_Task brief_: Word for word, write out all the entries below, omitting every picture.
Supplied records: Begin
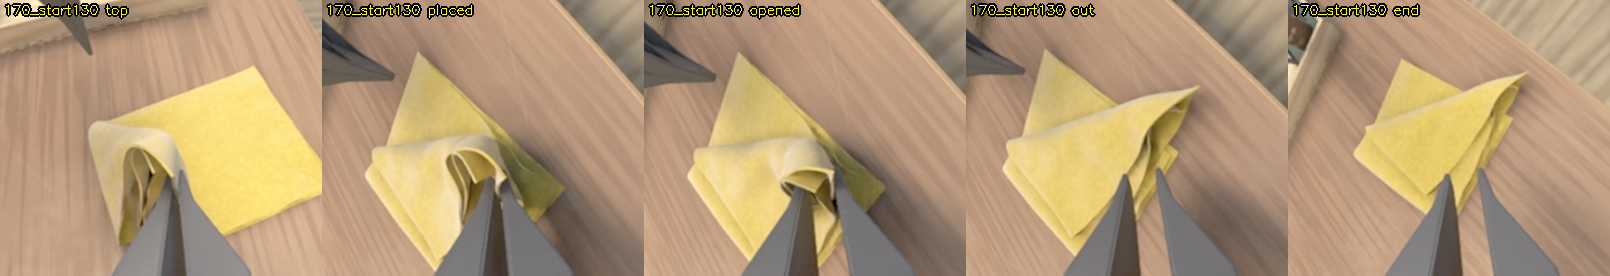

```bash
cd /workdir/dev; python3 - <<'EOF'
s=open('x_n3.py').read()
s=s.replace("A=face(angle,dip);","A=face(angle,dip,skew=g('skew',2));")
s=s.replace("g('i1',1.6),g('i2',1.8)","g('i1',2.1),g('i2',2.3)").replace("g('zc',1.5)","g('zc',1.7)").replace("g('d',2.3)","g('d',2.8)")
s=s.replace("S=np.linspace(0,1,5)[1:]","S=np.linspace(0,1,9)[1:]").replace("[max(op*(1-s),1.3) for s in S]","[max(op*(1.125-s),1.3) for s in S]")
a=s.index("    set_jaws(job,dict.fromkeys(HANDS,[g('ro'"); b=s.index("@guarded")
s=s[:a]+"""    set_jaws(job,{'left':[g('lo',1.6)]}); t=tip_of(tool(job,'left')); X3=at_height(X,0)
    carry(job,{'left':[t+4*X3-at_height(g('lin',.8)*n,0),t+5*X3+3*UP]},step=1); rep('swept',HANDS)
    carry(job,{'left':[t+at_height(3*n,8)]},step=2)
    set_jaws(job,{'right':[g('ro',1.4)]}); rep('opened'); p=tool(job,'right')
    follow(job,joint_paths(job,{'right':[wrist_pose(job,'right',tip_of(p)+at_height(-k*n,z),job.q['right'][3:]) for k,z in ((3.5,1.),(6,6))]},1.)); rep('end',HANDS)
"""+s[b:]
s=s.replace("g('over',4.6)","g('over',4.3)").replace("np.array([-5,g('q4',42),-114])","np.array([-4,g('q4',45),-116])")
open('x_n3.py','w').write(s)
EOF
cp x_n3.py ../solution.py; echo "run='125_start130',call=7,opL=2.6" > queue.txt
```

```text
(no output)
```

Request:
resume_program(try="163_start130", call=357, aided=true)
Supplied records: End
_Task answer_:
```bash
cd /workdir/dev; python3 - <<'EOF'
s=open('x_n3.py').read()
s=s.replace("A=face(angle,dip);","A=face(angle,dip,skew=g('skew',2));")
s=s.replace("g('i1',1.6),g('i2',1.8)","g('i1',2.1),g('i2',2.3)").replace("g('zc',1.5)","g('zc',1.7)").replace("g('d',2.3)","g('d',2.8)")
s=s.replace("S=np.linspace(0,1,5)[1:]","S=np.linspace(0,1,9)[1:]").replace("[max(op*(1-s),1.3) for s in S]","[max(op*(1.125-s),1.3) for s in S]")
a=s.index("    set_jaws(job,dict.fromkeys(HANDS,[g('ro'"); b=s.index("@guarded")
s=s[:a]+"""    set_jaws(job,{'left':[g('lo',1.6)]}); t=tip_of(tool(job,'left')); X3=at_height(X,0)
    carry(job,{'left':[t+4*X3-at_height(g('lin',.8)*n,0),t+5*X3+3*UP]},step=1); rep('swept',HANDS)
    carry(job,{'left':[t+at_height(3*n,8)]},step=2)
    set_jaws(job,{'right':[g('ro',1.4)]}); rep('opened'); p=tool(job,'right')
    follow(job,joint_paths(job,{'right':[wrist_pose(job,'right',tip_of(p)+at_height(-k*n,z),job.q['right'][3:]) for k,z in ((3.5,1.),(6,6))]},1.)); rep('end',HANDS)
"""+s[b:]
s=s.replace("g('over',4.6)","g('over',4.3)").replace("np.array([-5,g('q4',42),-114])","np.array([-4,g('q4',45),-116])")
open('x_n3.py','w').write(s)
EOF
cp x_n3.py ../solution.py; echo "run='125_start130',call=7,opL=2.6" > queue.txt
```

```text
(no output)
```

Request:
resume_program(try="163_start130", call=357, aided=true)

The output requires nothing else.